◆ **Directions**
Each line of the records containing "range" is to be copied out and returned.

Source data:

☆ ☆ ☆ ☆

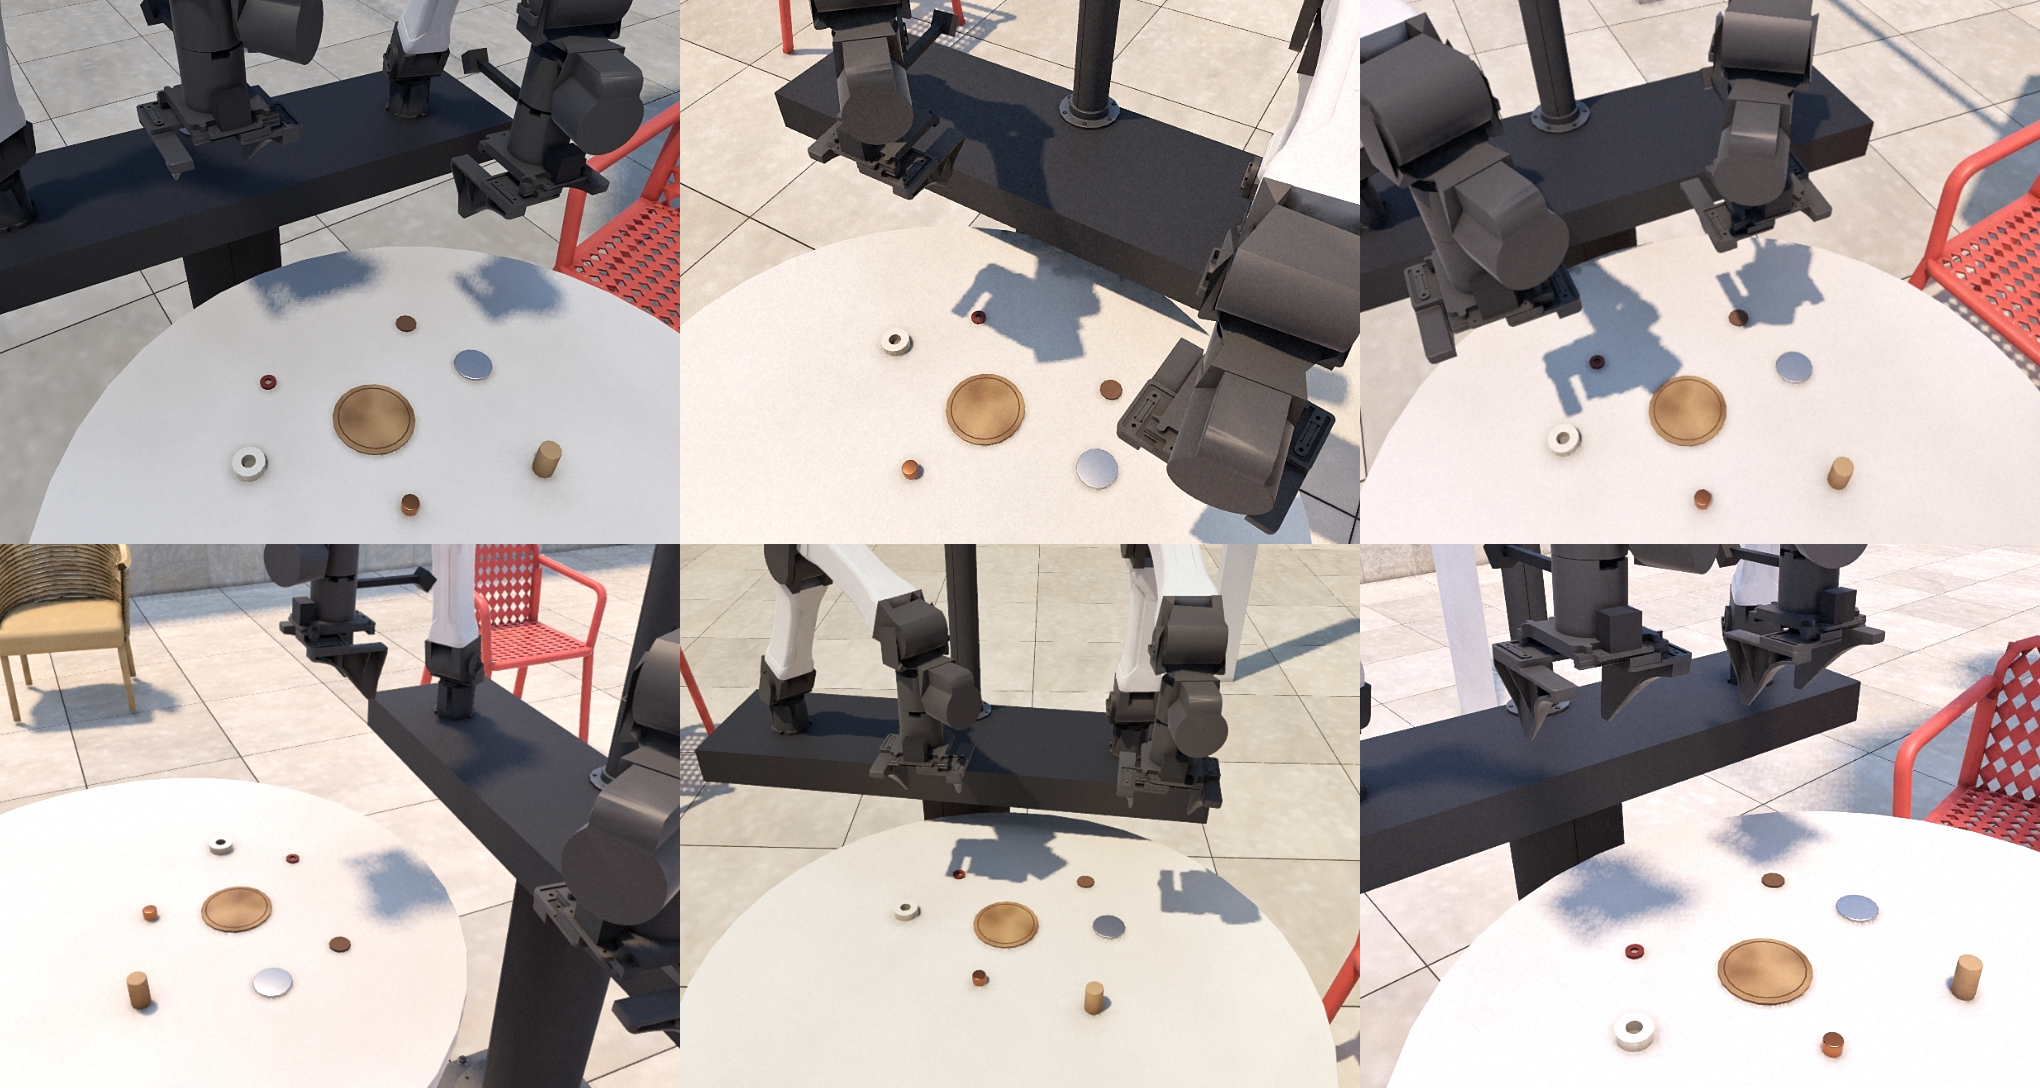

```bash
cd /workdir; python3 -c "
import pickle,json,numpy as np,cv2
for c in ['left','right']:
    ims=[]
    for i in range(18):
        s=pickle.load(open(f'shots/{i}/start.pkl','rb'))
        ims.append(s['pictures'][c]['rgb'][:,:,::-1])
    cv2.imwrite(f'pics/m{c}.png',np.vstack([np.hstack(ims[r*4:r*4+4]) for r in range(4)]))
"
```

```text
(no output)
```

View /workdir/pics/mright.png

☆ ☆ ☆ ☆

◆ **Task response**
    for i in range(18):
    cv2.imwrite(f'pics/m{c}.png',np.vstack([np.hstack(ims[r*4:r*4+4]) for r in range(4)]))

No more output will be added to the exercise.